「……おはようございま……あれ?」

今日も楽しい部活の時間だ、と演劇部部室のドアを開ける。開けたはいいものの、普段毎日のように部室で待ち構えている部長がいない。そろそろドリフェスがあるらしいし、ユニットの活動でもしているのだろうか。

北斗くんも友也くんもいない。物がごった返す部室は、いつもはありえないほど喧しいのに、今はシンと静まり返っている。仕方ないので一人で次の脚本の構想を練ろうと、ソファに腰かけペンとノートを取り出した。

「…………北斗くんは王子さまで……部長に女装してほしいから……でも友也くんのお姫さまも見たいし……登場人物は…………」

独り言をぶつぶつ呟きながら、思いつくネタをとにかく乱雑に書き出してみる。途中から何だか気分がノッてきて、一人なのをいいことに歌を歌いながらメモをしていた。

「……愛はなんてAmazing♪ ふんふん……♪」

勝手に歌いやすいキーにして、部長のソロ曲を歌う。個人的にはValkyrieの影片みかくんのソロ曲が一番好きだけど、部長のはまた別の良さがある。……というか、好きな人の歌う曲が嫌いなはずがない。

「ふんふーん……♪ 世界を……」
「今日も彩りましょう! Surprise☆」
「うひゃあ!?」

ノートにメモをしながら鼻歌を歌っていると、突然部長が上から降ってきた。しかも、私の鼻歌の続きを歌いながら。まさにサプライズという感じだけど、驚きすぎてノートもペンもひっくり返して落としてしまった。

それなのに部長はいつもに増して嬉しそうな満面の笑みを浮かべている。

「ふふ、私の歌がお気に入りですか? まさか貴女が覚えてくれているとは! ああっ嬉しさでバラが飛び出てしまいます……☆」

言葉のとおりポンポンとどこからかバラを出して、彼はその場でくるくる回る。元気なひとだなぁと思いながら、驚きで逸る鼓動を深呼吸で落ち着かせた。

「いつからいたんですか? ……恥ずかしいです」
「何を恥ずかしがることがあるのでしょう! こんなに嬉しいのは初めてです、Amazing☆ ちなみに貴女がおはようございますと言って入ってきたときからいましたよ!」
「初めからじゃないですか! えっどこにいたの……!?」

本当に計り知れないなあ、と思いながら顔を熱くしていると、彼はピタリと止まって私にバラを一輪差し出した。すぐ目の前で、整った綺麗な顔が微笑んでいる。どき、とまるで心臓を鷲掴みにされたみたいに、呼吸ができなくなる。
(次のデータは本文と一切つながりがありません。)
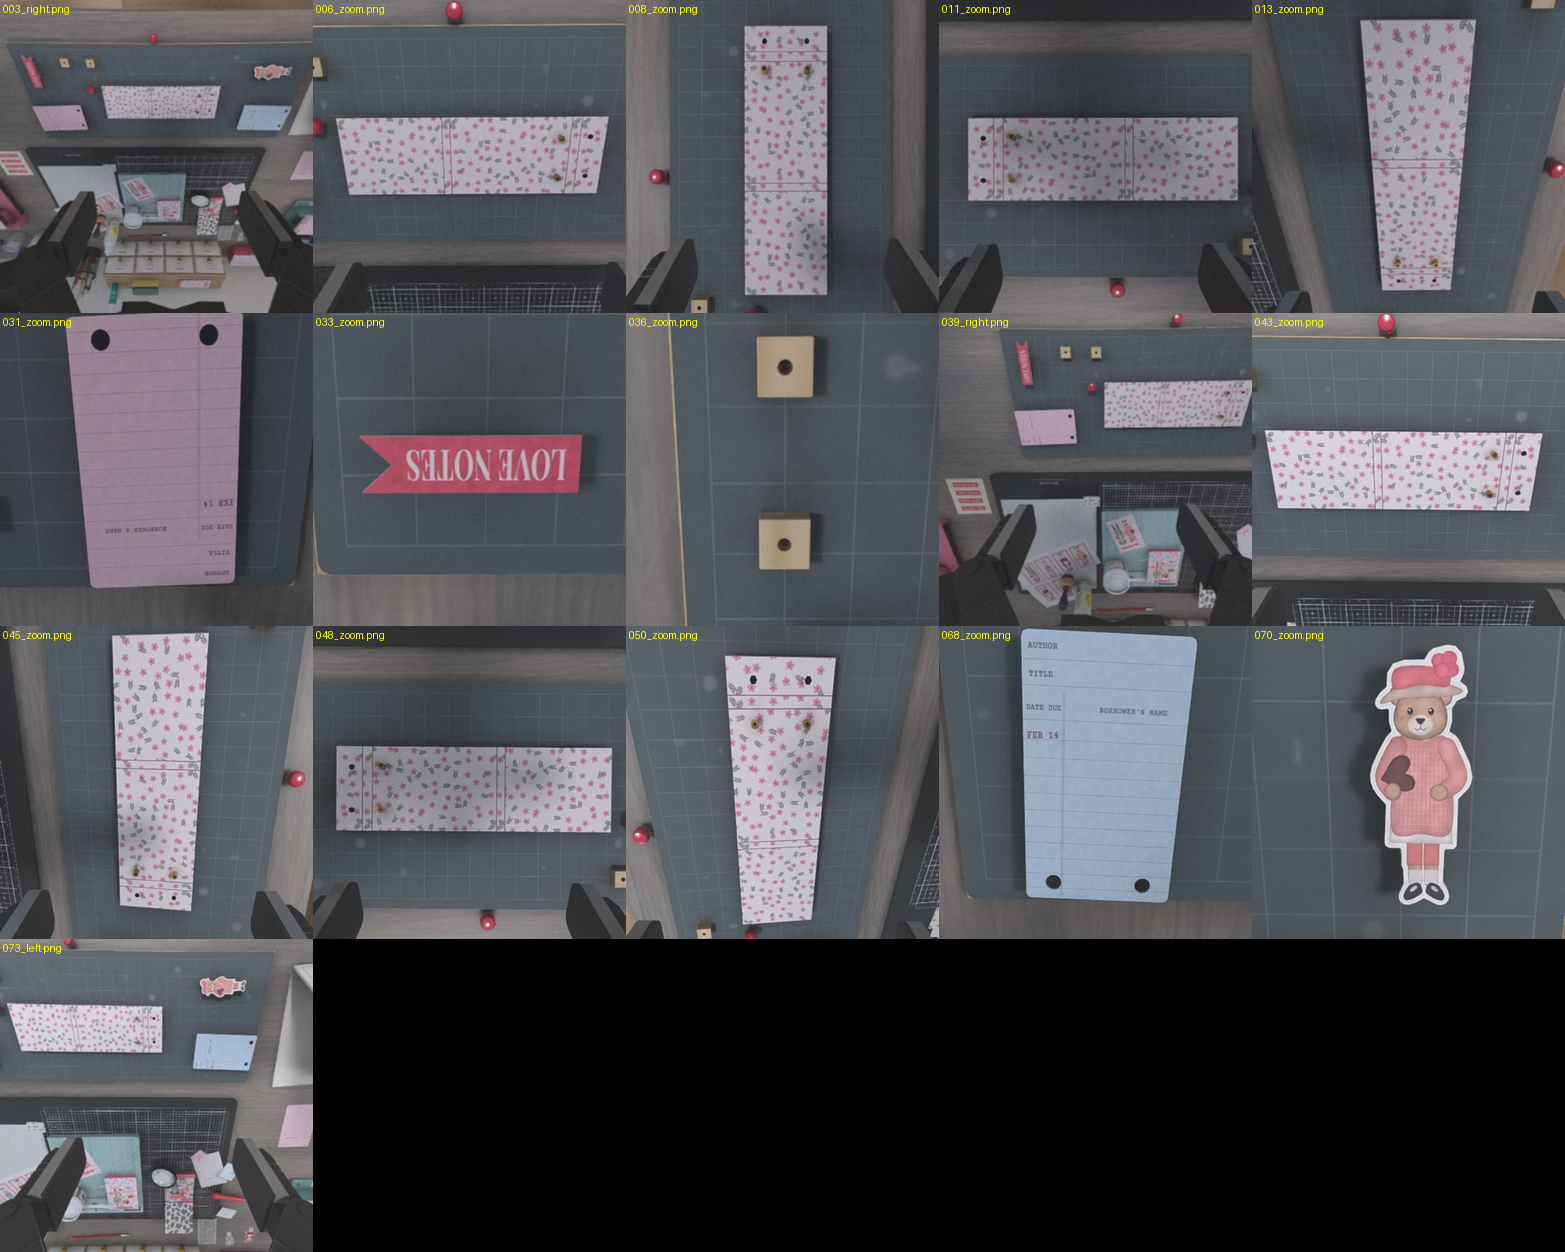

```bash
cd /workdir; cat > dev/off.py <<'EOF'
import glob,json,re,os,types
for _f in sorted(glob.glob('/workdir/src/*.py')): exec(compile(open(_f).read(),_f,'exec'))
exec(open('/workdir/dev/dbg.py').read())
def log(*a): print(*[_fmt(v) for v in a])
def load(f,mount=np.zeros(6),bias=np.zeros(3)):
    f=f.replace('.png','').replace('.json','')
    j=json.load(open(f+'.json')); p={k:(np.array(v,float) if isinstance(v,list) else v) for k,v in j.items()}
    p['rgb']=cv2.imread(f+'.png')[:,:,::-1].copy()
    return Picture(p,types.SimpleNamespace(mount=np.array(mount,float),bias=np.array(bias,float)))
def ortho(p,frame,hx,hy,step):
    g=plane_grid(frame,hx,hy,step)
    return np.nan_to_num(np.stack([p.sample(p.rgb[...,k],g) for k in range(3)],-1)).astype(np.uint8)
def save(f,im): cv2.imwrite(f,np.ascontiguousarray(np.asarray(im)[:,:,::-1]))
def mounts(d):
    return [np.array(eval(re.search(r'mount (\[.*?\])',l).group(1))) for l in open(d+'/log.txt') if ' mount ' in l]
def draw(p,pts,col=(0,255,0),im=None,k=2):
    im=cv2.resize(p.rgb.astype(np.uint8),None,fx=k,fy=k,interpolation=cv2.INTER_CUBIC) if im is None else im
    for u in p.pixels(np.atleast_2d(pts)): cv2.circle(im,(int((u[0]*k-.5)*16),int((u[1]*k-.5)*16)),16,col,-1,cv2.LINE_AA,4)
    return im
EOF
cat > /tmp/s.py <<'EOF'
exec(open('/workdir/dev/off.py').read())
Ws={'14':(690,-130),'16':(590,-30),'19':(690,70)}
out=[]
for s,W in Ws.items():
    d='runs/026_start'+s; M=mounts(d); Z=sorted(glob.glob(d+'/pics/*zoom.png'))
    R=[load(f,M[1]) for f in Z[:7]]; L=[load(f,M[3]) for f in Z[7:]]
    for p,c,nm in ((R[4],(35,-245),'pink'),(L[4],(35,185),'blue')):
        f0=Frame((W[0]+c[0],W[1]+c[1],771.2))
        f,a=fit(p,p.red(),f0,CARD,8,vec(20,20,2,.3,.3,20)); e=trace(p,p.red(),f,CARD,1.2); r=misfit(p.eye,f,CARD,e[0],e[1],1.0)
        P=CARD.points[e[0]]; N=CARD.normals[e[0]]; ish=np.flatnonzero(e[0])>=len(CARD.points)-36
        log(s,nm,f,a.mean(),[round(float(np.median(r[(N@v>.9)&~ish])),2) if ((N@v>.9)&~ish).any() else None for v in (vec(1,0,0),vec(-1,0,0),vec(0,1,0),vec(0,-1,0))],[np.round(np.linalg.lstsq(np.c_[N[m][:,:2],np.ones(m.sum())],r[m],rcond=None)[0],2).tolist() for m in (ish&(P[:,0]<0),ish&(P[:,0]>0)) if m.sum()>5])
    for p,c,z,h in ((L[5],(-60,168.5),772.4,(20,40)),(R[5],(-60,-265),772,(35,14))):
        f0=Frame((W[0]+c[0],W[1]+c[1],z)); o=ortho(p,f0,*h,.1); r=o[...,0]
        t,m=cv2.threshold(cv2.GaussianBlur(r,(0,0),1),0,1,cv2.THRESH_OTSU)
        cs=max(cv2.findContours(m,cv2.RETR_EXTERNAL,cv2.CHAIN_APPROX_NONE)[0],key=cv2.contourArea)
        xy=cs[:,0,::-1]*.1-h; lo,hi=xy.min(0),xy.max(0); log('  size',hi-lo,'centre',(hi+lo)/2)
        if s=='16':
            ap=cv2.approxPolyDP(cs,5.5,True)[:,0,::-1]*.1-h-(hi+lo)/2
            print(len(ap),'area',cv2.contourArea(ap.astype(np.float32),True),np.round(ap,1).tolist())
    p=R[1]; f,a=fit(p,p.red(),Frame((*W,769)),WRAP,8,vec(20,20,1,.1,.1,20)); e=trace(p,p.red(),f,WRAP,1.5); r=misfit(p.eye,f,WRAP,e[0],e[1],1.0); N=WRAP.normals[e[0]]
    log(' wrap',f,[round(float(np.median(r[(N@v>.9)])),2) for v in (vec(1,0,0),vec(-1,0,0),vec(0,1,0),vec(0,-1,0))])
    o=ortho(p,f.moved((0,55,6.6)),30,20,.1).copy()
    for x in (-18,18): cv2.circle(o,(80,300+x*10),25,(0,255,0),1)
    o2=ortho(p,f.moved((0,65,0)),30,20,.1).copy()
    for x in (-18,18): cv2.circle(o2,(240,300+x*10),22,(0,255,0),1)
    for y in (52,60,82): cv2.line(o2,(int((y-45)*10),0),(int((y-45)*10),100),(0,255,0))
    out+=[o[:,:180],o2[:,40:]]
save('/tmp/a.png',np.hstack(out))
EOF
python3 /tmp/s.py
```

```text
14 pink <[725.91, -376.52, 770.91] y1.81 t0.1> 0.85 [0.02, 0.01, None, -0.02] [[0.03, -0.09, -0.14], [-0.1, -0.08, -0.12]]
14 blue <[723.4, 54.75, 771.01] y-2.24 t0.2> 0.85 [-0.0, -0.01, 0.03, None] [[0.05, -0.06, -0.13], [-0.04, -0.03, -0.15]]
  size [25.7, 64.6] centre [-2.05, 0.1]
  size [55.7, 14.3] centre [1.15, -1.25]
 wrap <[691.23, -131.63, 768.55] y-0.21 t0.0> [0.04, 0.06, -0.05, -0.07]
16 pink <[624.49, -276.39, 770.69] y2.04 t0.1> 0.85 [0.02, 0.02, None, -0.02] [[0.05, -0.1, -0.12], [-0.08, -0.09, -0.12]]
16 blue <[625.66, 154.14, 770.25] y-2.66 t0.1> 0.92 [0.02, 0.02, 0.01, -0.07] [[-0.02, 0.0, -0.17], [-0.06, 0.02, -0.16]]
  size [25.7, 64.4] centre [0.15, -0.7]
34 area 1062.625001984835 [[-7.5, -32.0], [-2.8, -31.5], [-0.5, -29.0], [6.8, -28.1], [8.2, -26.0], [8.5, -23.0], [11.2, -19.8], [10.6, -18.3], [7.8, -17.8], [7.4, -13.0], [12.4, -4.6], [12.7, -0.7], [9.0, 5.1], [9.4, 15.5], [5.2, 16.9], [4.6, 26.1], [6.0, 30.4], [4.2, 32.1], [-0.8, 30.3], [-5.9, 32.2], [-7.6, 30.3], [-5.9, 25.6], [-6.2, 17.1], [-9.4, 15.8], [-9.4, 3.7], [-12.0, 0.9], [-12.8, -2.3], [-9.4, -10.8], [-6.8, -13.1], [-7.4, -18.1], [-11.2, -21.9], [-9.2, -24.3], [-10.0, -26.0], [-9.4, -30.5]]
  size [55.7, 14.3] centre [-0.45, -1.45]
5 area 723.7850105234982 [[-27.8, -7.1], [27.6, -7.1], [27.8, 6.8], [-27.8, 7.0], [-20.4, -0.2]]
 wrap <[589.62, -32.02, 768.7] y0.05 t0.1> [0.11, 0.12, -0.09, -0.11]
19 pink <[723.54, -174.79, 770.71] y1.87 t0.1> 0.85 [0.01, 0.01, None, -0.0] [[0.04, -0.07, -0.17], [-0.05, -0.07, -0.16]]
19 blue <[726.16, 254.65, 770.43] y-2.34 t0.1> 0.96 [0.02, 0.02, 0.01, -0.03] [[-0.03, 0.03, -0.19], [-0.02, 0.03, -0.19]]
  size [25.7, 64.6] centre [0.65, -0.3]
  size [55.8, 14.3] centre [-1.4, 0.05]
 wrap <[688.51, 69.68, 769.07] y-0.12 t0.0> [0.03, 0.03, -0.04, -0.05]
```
「ふふ、バラのような貴女には私の歌がよくお似合いですよ」

彼があんまり嬉しそうにそう言うものだから、つい、緊張に指先を震わせながら声を絞り出した。何とか言葉を選んで、彼から視線を逸らす。

「……歌だけ、ですか……」

ほんの一瞬彼を見ると、彼は鳩が豆鉄砲でも喰らったみたいな顔をしていた。それからなんだか悲しいような嬉しいようなちぐはぐな表情を浮かべる。

「ええと、それは……」
「あっ、いや、だからその……ほら! ぶ、部長みたいに長い髪とか、部長みたいに器用な手品とか……私には似合わないですよね……?」

本当に言いたいことから逃げようと言葉を探すと、部長は真剣な顔になって、私の肩を掴んだ。

「自分から言い出しておいて、逃げないでください。……でも、貴女には私がお似合いですだなんて……言っていいのでしょうか」
「高望みだとはわかってますけど……言ってほしいです、見合うように頑張りますから」

少し寂しげな顔をした彼に強くそう言いきると、彼は安心したようにふわりと微笑んだ。また心臓が苦しくなる。もしかしたら今日、死んでしまうのかもしれない。

「奇遇ですね、私も貴女のそばにいるために頑張ろうと思いますよ。案外、本当にお似合いかもしれませんねぇ」
「……かもじゃないです」
「おっと、そうでしたね。これは失礼しました。お詫びと言ってはなんですが、」

彼の手がさらりと私の横髪を耳にかけ、一瞬、触れるだけのキスをする。唇に柔らかいものが触れて、目を閉じる間も与えられないまま、キスをされてしまった。

「許していただけますか?」
「……まだ、足りないです」
「おやおや、欲張りさんですねぇ」

彼がやさしく私の頭を撫でる。張り裂けそうな心臓の音がちっとも治まらない。

──ああやっぱり私、今日死んでしまうんだ。それでも全然、構わないのだけれど。